The verses on “Can’t Buy Me Love” are 12-bar blues, only deviating by using an F chord in bar 11 instead of the typical C. The flat thirds and sevenths are used heavily in the melody, which give it even more of a blues sound. This song is note-worthy of the fact that even though so much of The Beatles earlier music contained 12-bar Blues structures, “Can’t Buy Me Love” is one of only nine of The Beatles originals containing a 12-bar Blues structure.
When The Beatles producer, George Martin, first heard the track he decided to adapt it with an intro, so he took the first two lines in the chorus and changed the ending by alternating the second phrase to get back into the verse quicker. The first recordings of the song also included background vocal harmonies, but after listening back to it The Beatles decided the song was better off without them and “Can’t Buy Me Love” became the first single without their staple background harmonies.

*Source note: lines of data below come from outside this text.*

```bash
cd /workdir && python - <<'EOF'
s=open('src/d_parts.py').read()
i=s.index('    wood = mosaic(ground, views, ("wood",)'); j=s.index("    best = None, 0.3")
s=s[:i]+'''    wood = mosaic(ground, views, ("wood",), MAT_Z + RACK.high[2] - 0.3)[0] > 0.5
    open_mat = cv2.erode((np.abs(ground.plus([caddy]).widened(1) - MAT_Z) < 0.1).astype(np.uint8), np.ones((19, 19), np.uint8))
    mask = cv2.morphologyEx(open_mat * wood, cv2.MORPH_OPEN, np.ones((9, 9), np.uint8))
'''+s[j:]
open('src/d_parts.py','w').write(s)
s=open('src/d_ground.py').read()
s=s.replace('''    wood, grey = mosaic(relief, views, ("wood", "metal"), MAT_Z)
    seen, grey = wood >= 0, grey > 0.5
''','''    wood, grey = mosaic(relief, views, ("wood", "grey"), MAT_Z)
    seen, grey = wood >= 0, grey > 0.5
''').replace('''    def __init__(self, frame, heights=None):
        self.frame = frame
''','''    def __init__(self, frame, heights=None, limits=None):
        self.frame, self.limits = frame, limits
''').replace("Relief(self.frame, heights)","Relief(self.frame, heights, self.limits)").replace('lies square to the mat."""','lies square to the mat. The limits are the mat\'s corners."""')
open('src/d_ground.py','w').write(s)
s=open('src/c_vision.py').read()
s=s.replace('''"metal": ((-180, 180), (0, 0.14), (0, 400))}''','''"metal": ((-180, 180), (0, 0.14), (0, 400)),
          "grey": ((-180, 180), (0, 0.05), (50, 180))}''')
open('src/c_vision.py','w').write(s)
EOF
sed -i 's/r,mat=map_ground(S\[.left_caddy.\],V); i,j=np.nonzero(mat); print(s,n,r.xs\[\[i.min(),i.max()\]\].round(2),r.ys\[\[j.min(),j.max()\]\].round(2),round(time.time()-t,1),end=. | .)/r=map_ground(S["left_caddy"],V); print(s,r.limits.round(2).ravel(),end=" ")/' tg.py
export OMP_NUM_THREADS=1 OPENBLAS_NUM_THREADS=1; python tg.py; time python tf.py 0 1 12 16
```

Another original from The Beatles is “Birthday,” written by Lennon and McCartney, the song follows the 12-bar blues format for through the versus. This was one of the last songs the two Beatles collaborated on, later songs were credited to the both of them but most of it was written separately. This fun song includes a vintage rock-and-roll vibe and a memorable guitar riff, as well as Pattie Harrison and Yoko Ono singing in the chorus. The song was heavily inspired by Roy Orbison’s “Pretty Woman” and Little Richard’s “Lucille.”
- “Day Tripper”
“Day Tripper” was the start of The Beatles experimentation, both musically and in the spirit of the 60’s counterculture. Lennon wrote this song and admitted its references to LSD. The Beatles pushed musical barriers and infiltrated them into commercial successes, concreting The Beatles as innovators. “Day Tripper” is an ode to weekend hippies and even the great Jimi Hendrix would cover the song during some of his live performances. The first eight measures in the song are identical to the 12-bar Blues, but then the pattern is broken and unrelated to the structure. Both the F#7 and G#7 in the song are very unconventional for a song played in E major, much less in a 12-bar Blues format, though The Beatles were able to perform it in a way where the listener feels at ease and proving that The Beatles progressive songwriting skills were completely unique.